Cogen affidavit states:
I was also presented with a narrative that formed the basis of the application for statement of charges that I completed by the State’s Attorney’s Office. The facts, information and legal conclusions contained within … as well as the charges lodged against plaintiff came entirely from members of the State’s Attorney’s Office.
Normally, prosecutors such as Mosby and law enforcement such as Cogen have legal immunity from civil suit for conduct undertaken in the performance of their offices.

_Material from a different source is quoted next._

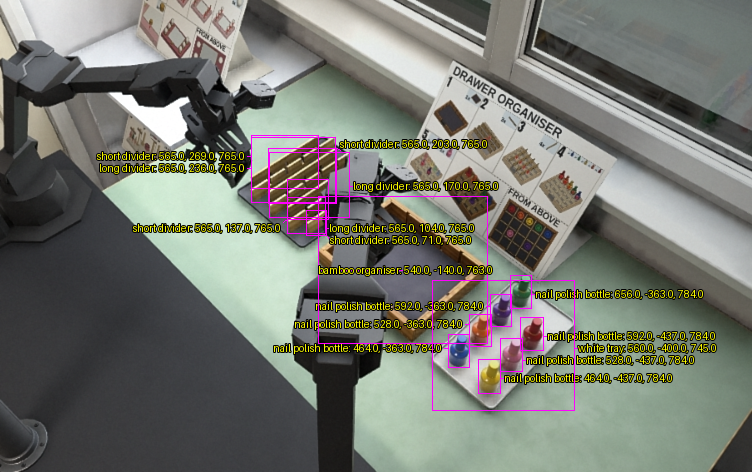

Such immunity does not, however, apply where such personnel commit perjury or otherwise act with actual malice. The officers suing Mosby and Cogen are necessarily claiming exactly such circumstances in order to avoid dismissal of their suit on immunity grounds.Today’s affidavit from Cogen would appear to be sacrificing the State’s Attorney’s office generally, and Mosby in particular, in an effort to preserve his own immunity, by claiming that he reasonably relied upon the prosecutors’ representations, and that his role in the charges against the officers was sufficient minuscule as to excuse him from any liability that might exist.
In his affidavit Cogen states:
My involvement was limited to a review of the fruits of the investigations done by the Police Department and State’s Attorney’s Office. [I was shown a chart identifying] the charges to be brought, the evidence supporting those charges, and the related legal analysis [explained by Chief Deputy State’s Attorney Schatzow and prosecutor Bledsoe].
Cogen goes on to explain that he was also given a narrative that formed the basis of the information entered on the warrant.
Tomorrow (Thursday) around 10AM we expect to hear Judge Williams verdict in the trial of van driver Officer Caesar Goodson, who is charged (based on the sworn statement of Cogen) with murder, multiple counts of manslaughter, second-degree assault, misconduct in office and reckless endangerment. If convicted Officer Goodson, an officer with an unblemised record, faces up to 30 years in prison.